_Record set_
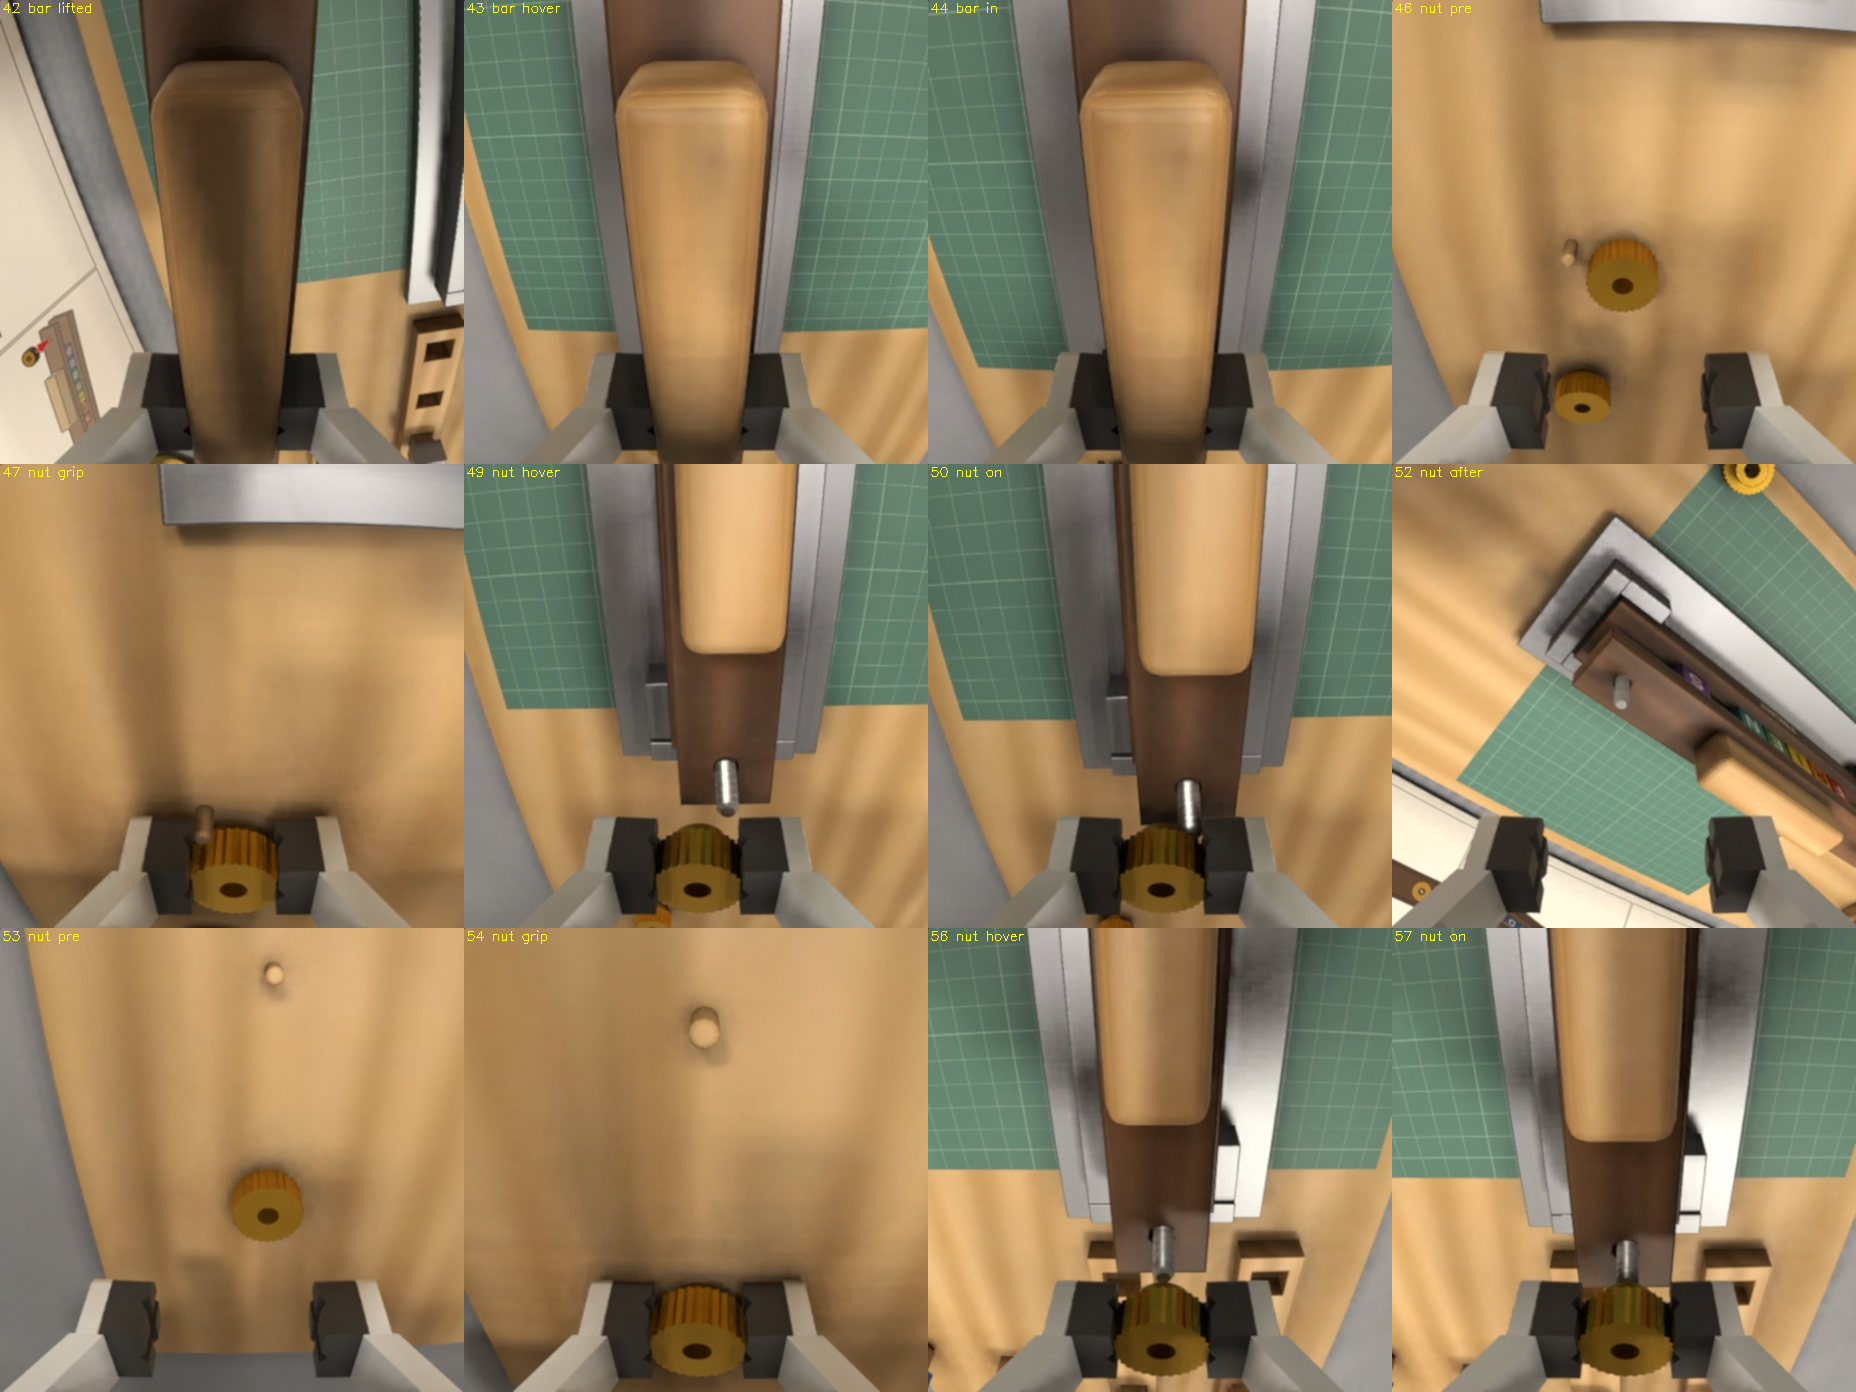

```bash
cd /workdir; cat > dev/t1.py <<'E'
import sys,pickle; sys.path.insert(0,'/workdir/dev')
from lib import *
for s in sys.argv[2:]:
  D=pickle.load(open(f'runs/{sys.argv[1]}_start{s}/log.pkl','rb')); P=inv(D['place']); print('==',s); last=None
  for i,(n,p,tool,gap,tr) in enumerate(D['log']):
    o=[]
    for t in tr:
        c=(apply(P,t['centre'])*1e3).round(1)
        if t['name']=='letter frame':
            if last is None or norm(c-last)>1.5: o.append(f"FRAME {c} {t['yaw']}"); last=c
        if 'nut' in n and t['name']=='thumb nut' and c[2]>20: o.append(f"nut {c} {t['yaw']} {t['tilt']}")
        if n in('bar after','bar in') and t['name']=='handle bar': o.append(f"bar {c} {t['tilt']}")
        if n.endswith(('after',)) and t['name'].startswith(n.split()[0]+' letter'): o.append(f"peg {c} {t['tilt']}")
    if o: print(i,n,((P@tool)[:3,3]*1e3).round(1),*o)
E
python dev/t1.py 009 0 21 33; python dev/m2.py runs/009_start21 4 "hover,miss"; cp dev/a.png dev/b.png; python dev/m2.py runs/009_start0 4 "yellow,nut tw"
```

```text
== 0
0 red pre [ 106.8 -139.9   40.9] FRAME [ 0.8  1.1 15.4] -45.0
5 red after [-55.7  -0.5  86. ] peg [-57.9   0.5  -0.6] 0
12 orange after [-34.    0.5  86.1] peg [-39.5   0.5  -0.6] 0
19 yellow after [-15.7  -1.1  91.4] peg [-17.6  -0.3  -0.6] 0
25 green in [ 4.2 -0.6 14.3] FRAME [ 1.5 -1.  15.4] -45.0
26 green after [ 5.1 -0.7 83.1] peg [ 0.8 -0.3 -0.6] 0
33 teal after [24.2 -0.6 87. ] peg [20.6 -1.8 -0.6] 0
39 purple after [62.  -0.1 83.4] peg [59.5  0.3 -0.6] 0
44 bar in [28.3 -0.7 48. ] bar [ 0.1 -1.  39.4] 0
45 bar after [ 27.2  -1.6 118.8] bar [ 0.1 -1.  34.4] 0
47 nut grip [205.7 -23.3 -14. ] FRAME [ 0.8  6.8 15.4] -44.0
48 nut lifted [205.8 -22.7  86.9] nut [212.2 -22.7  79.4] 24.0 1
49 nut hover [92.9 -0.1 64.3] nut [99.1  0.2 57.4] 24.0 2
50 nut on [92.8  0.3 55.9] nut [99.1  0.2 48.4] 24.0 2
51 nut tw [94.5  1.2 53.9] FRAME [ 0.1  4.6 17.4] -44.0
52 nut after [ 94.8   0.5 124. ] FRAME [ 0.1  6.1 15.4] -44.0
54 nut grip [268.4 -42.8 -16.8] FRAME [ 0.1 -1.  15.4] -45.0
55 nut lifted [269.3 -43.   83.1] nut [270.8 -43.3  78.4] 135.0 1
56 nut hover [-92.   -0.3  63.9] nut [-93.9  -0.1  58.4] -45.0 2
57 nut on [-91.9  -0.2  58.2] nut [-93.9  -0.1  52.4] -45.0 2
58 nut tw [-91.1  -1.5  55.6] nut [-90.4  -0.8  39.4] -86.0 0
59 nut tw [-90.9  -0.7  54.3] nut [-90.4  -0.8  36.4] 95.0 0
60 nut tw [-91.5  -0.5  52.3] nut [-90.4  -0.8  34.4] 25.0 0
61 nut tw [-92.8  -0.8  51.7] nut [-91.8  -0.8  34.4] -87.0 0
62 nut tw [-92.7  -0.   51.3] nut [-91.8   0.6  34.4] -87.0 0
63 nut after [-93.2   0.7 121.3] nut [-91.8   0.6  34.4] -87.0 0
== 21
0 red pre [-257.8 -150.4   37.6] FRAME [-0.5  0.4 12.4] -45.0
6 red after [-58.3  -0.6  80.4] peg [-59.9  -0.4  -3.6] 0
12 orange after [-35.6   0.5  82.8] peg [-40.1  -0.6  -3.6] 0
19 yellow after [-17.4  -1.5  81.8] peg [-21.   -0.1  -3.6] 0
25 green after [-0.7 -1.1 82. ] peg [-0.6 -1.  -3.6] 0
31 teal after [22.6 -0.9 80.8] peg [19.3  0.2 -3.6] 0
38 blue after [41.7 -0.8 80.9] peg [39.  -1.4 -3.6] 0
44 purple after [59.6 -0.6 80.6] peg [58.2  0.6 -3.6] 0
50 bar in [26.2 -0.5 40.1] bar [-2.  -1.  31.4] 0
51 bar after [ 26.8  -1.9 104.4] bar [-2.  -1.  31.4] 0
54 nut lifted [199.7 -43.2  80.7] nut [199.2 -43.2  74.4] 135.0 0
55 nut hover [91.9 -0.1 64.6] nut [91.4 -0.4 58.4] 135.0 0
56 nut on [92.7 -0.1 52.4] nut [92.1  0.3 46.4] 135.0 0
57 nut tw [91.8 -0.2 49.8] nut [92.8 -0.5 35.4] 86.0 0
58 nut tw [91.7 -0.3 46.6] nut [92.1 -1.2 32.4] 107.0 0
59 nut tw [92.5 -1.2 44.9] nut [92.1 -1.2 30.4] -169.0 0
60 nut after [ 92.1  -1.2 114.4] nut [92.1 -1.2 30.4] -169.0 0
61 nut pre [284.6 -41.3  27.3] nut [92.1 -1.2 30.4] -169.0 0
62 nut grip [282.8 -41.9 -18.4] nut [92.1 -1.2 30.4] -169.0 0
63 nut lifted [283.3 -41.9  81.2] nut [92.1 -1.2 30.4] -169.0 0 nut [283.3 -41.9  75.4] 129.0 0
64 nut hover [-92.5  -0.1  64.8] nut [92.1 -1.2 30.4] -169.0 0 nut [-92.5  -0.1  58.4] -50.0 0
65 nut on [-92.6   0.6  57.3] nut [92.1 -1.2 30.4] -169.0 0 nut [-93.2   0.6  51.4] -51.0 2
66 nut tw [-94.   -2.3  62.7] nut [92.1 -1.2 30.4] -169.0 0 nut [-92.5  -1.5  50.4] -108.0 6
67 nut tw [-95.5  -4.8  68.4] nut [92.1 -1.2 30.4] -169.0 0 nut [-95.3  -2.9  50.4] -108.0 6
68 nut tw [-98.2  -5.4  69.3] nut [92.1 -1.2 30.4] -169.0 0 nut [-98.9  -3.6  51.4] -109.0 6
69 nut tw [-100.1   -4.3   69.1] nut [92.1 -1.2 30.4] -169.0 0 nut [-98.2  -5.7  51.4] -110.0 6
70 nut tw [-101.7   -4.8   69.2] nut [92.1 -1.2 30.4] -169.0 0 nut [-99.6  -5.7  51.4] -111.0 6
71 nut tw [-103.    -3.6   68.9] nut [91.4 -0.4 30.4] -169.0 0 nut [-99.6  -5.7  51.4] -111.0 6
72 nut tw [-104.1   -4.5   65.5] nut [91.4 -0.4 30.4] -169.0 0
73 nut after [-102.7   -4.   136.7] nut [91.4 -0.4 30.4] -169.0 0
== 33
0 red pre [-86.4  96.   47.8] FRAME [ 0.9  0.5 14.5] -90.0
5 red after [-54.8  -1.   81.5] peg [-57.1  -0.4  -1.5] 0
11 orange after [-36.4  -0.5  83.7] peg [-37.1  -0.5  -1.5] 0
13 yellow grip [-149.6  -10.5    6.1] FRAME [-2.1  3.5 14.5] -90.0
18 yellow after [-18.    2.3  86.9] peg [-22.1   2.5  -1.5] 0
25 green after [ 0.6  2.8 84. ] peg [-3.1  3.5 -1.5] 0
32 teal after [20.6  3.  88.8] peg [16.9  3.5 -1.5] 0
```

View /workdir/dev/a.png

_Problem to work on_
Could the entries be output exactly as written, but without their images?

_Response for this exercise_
```bash
cd /workdir; cat > dev/t1.py <<'E'
import sys,pickle; sys.path.insert(0,'/workdir/dev')
from lib import *
for s in sys.argv[2:]:
  D=pickle.load(open(f'runs/{sys.argv[1]}_start{s}/log.pkl','rb')); P=inv(D['place']); print('==',s); last=None
  for i,(n,p,tool,gap,tr) in enumerate(D['log']):
    o=[]
    for t in tr:
        c=(apply(P,t['centre'])*1e3).round(1)
        if t['name']=='letter frame':
            if last is None or norm(c-last)>1.5: o.append(f"FRAME {c} {t['yaw']}"); last=c
        if 'nut' in n and t['name']=='thumb nut' and c[2]>20: o.append(f"nut {c} {t['yaw']} {t['tilt']}")
        if n in('bar after','bar in') and t['name']=='handle bar': o.append(f"bar {c} {t['tilt']}")
        if n.endswith(('after',)) and t['name'].startswith(n.split()[0]+' letter'): o.append(f"peg {c} {t['tilt']}")
    if o: print(i,n,((P@tool)[:3,3]*1e3).round(1),*o)
E
python dev/t1.py 009 0 21 33; python dev/m2.py runs/009_start21 4 "hover,miss"; cp dev/a.png dev/b.png; python dev/m2.py runs/009_start0 4 "yellow,nut tw"
```

```text
== 0
0 red pre [ 106.8 -139.9   40.9] FRAME [ 0.8  1.1 15.4] -45.0
5 red after [-55.7  -0.5  86. ] peg [-57.9   0.5  -0.6] 0
12 orange after [-34.    0.5  86.1] peg [-39.5   0.5  -0.6] 0
19 yellow after [-15.7  -1.1  91.4] peg [-17.6  -0.3  -0.6] 0
25 green in [ 4.2 -0.6 14.3] FRAME [ 1.5 -1.  15.4] -45.0
26 green after [ 5.1 -0.7 83.1] peg [ 0.8 -0.3 -0.6] 0
33 teal after [24.2 -0.6 87. ] peg [20.6 -1.8 -0.6] 0
39 purple after [62.  -0.1 83.4] peg [59.5  0.3 -0.6] 0
44 bar in [28.3 -0.7 48. ] bar [ 0.1 -1.  39.4] 0
45 bar after [ 27.2  -1.6 118.8] bar [ 0.1 -1.  34.4] 0
47 nut grip [205.7 -23.3 -14. ] FRAME [ 0.8  6.8 15.4] -44.0
48 nut lifted [205.8 -22.7  86.9] nut [212.2 -22.7  79.4] 24.0 1
49 nut hover [92.9 -0.1 64.3] nut [99.1  0.2 57.4] 24.0 2
50 nut on [92.8  0.3 55.9] nut [99.1  0.2 48.4] 24.0 2
51 nut tw [94.5  1.2 53.9] FRAME [ 0.1  4.6 17.4] -44.0
52 nut after [ 94.8   0.5 124. ] FRAME [ 0.1  6.1 15.4] -44.0
54 nut grip [268.4 -42.8 -16.8] FRAME [ 0.1 -1.  15.4] -45.0
55 nut lifted [269.3 -43.   83.1] nut [270.8 -43.3  78.4] 135.0 1
56 nut hover [-92.   -0.3  63.9] nut [-93.9  -0.1  58.4] -45.0 2
57 nut on [-91.9  -0.2  58.2] nut [-93.9  -0.1  52.4] -45.0 2
58 nut tw [-91.1  -1.5  55.6] nut [-90.4  -0.8  39.4] -86.0 0
59 nut tw [-90.9  -0.7  54.3] nut [-90.4  -0.8  36.4] 95.0 0
60 nut tw [-91.5  -0.5  52.3] nut [-90.4  -0.8  34.4] 25.0 0
61 nut tw [-92.8  -0.8  51.7] nut [-91.8  -0.8  34.4] -87.0 0
62 nut tw [-92.7  -0.   51.3] nut [-91.8   0.6  34.4] -87.0 0
63 nut after [-93.2   0.7 121.3] nut [-91.8   0.6  34.4] -87.0 0
== 21
0 red pre [-257.8 -150.4   37.6] FRAME [-0.5  0.4 12.4] -45.0
6 red after [-58.3  -0.6  80.4] peg [-59.9  -0.4  -3.6] 0
12 orange after [-35.6   0.5  82.8] peg [-40.1  -0.6  -3.6] 0
19 yellow after [-17.4  -1.5  81.8] peg [-21.   -0.1  -3.6] 0
25 green after [-0.7 -1.1 82. ] peg [-0.6 -1.  -3.6] 0
31 teal after [22.6 -0.9 80.8] peg [19.3  0.2 -3.6] 0
38 blue after [41.7 -0.8 80.9] peg [39.  -1.4 -3.6] 0
44 purple after [59.6 -0.6 80.6] peg [58.2  0.6 -3.6] 0
50 bar in [26.2 -0.5 40.1] bar [-2.  -1.  31.4] 0
51 bar after [ 26.8  -1.9 104.4] bar [-2.  -1.  31.4] 0
54 nut lifted [199.7 -43.2  80.7] nut [199.2 -43.2  74.4] 135.0 0
55 nut hover [91.9 -0.1 64.6] nut [91.4 -0.4 58.4] 135.0 0
56 nut on [92.7 -0.1 52.4] nut [92.1  0.3 46.4] 135.0 0
57 nut tw [91.8 -0.2 49.8] nut [92.8 -0.5 35.4] 86.0 0
58 nut tw [91.7 -0.3 46.6] nut [92.1 -1.2 32.4] 107.0 0
59 nut tw [92.5 -1.2 44.9] nut [92.1 -1.2 30.4] -169.0 0
60 nut after [ 92.1  -1.2 114.4] nut [92.1 -1.2 30.4] -169.0 0
61 nut pre [284.6 -41.3  27.3] nut [92.1 -1.2 30.4] -169.0 0
62 nut grip [282.8 -41.9 -18.4] nut [92.1 -1.2 30.4] -169.0 0
63 nut lifted [283.3 -41.9  81.2] nut [92.1 -1.2 30.4] -169.0 0 nut [283.3 -41.9  75.4] 129.0 0
64 nut hover [-92.5  -0.1  64.8] nut [92.1 -1.2 30.4] -169.0 0 nut [-92.5  -0.1  58.4] -50.0 0
65 nut on [-92.6   0.6  57.3] nut [92.1 -1.2 30.4] -169.0 0 nut [-93.2   0.6  51.4] -51.0 2
66 nut tw [-94.   -2.3  62.7] nut [92.1 -1.2 30.4] -169.0 0 nut [-92.5  -1.5  50.4] -108.0 6
67 nut tw [-95.5  -4.8  68.4] nut [92.1 -1.2 30.4] -169.0 0 nut [-95.3  -2.9  50.4] -108.0 6
68 nut tw [-98.2  -5.4  69.3] nut [92.1 -1.2 30.4] -169.0 0 nut [-98.9  -3.6  51.4] -109.0 6
69 nut tw [-100.1   -4.3   69.1] nut [92.1 -1.2 30.4] -169.0 0 nut [-98.2  -5.7  51.4] -110.0 6
70 nut tw [-101.7   -4.8   69.2] nut [92.1 -1.2 30.4] -169.0 0 nut [-99.6  -5.7  51.4] -111.0 6
71 nut tw [-103.    -3.6   68.9] nut [91.4 -0.4 30.4] -169.0 0 nut [-99.6  -5.7  51.4] -111.0 6
72 nut tw [-104.1   -4.5   65.5] nut [91.4 -0.4 30.4] -169.0 0
73 nut after [-102.7   -4.   136.7] nut [91.4 -0.4 30.4] -169.0 0
== 33
0 red pre [-86.4  96.   47.8] FRAME [ 0.9  0.5 14.5] -90.0
5 red after [-54.8  -1.   81.5] peg [-57.1  -0.4  -1.5] 0
11 orange after [-36.4  -0.5  83.7] peg [-37.1  -0.5  -1.5] 0
13 yellow grip [-149.6  -10.5    6.1] FRAME [-2.1  3.5 14.5] -90.0
18 yellow after [-18.    2.3  86.9] peg [-22.1   2.5  -1.5] 0
25 green after [ 0.6  2.8 84. ] peg [-3.1  3.5 -1.5] 0
32 teal after [20.6  3.  88.8] peg [16.9  3.5 -1.5] 0
```

View /workdir/dev/a.png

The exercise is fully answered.